I am confused by MP's support of Blockstream, because I thought he was for small blocks and was willing to kill XT to defend the status quo (i.e. Classic):

DA: The people behind ethereum are deceptive, for example everyone with a clue (Adam Back, Gregory Maxwell) knows that there is 0% chance for “CASPER” proof of stake to work, but yet they advertise it.

Note TPTB_need_war was the first person pointing out that Casper wouldn't work in the Ethereum Paradox thread and also on Reddit. Yet MP gives Blockstream credit for TPTB's research.  Angry



So is that interview legitimate? If so that guy gives zero fucks and is a straight internet gangster. Not my type person, but I kinda admire him.

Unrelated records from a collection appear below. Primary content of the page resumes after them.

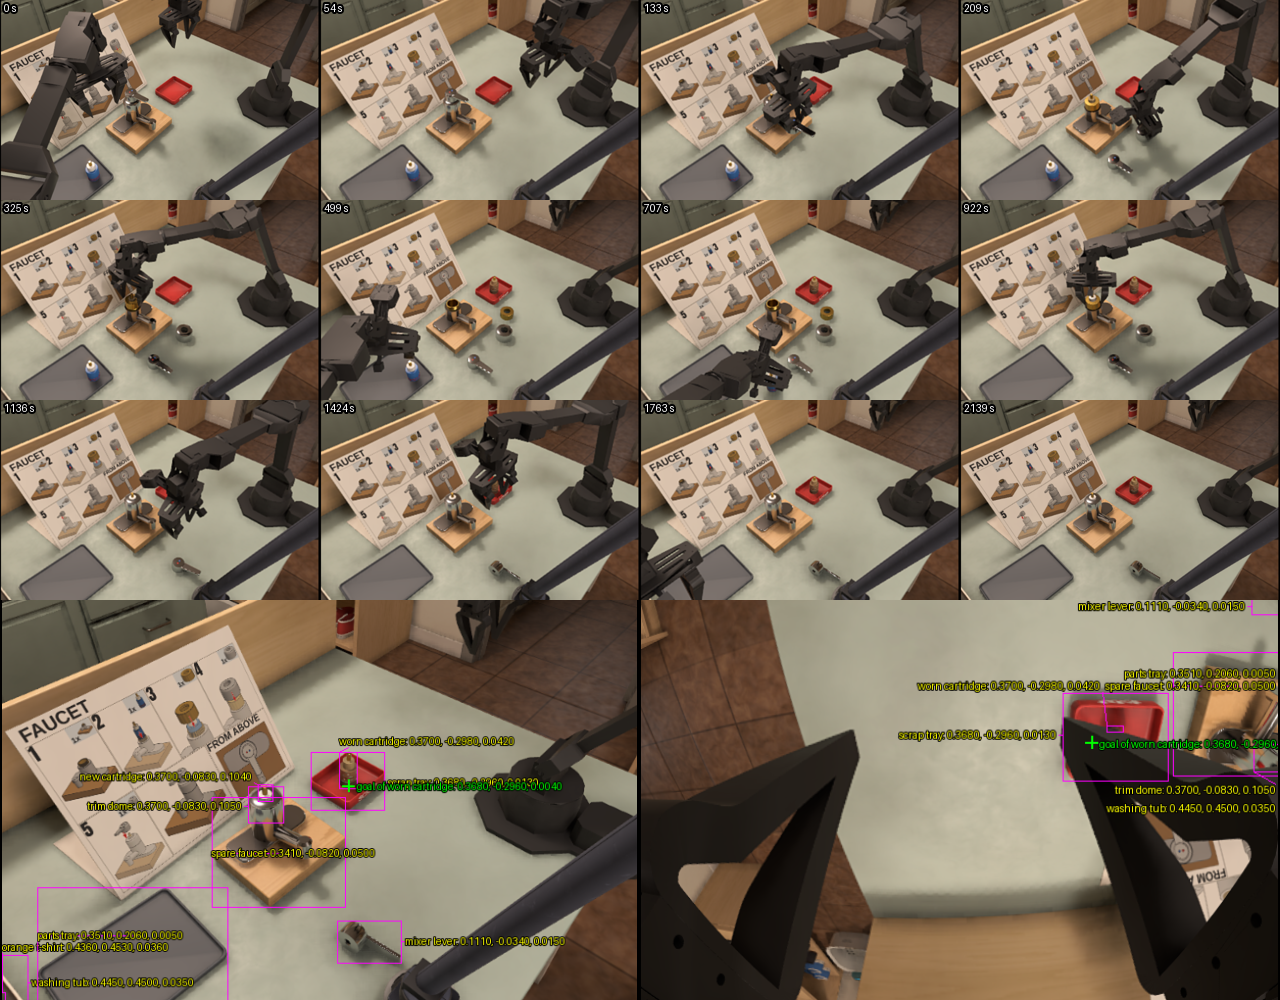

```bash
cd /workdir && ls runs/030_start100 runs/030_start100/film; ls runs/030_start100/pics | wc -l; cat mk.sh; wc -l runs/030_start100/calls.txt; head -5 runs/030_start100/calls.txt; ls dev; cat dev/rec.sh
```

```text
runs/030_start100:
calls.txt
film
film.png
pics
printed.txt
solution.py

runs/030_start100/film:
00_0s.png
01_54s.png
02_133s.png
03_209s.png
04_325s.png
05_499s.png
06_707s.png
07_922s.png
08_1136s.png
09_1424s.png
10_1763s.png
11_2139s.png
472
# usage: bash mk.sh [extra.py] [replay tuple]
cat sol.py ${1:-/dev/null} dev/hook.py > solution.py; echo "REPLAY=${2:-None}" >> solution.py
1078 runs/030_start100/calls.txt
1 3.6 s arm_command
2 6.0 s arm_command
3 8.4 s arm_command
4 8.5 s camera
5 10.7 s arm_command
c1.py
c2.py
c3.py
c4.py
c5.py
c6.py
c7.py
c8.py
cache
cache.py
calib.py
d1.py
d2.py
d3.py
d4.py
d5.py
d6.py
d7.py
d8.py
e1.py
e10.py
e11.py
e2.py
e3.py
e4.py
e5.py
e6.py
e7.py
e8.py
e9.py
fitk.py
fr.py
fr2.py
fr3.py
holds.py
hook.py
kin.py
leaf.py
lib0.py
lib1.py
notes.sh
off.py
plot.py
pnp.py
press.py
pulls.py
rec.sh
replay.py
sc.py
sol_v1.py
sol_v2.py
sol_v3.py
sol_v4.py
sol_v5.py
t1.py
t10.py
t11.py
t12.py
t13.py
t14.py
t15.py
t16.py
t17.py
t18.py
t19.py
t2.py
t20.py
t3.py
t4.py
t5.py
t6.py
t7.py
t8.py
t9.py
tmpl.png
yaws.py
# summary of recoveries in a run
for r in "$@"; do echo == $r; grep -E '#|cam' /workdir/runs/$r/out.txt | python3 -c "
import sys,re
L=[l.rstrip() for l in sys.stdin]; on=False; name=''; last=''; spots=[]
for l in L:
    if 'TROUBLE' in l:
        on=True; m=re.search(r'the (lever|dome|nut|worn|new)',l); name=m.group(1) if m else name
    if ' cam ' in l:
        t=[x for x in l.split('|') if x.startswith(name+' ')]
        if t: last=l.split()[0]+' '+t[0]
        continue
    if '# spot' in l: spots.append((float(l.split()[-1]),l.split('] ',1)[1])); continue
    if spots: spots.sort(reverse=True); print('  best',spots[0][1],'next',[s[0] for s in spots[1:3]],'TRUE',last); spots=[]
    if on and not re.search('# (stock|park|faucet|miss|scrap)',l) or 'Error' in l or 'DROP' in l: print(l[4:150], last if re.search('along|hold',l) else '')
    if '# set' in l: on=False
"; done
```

Mircea Popescu (MP) has a core constitution which is that every person should be responsible for themself. And he originally was adamant that he would attack any Bitcoin fork that raised the block size. He also appears to be against shitcoins and he is a Bitcoin maximalist. He sees himself as a defender of anarchism. He also is motivated by profit. I definitely agree with his anarchism/self-responsibility constitution, but if he is supporting Blockstream's Rube Goldberg complexity future-clusterfuck Troika of SegWit, Side-chains, and Lightning Networks then he and I are going to disagree!

GTFO of ETH at $12 while you still can! The deadcat bounce is topping and lower, lower we will go. Because MP is not a bullshitter. And he has very significant BTC resources > 50,000 BTC.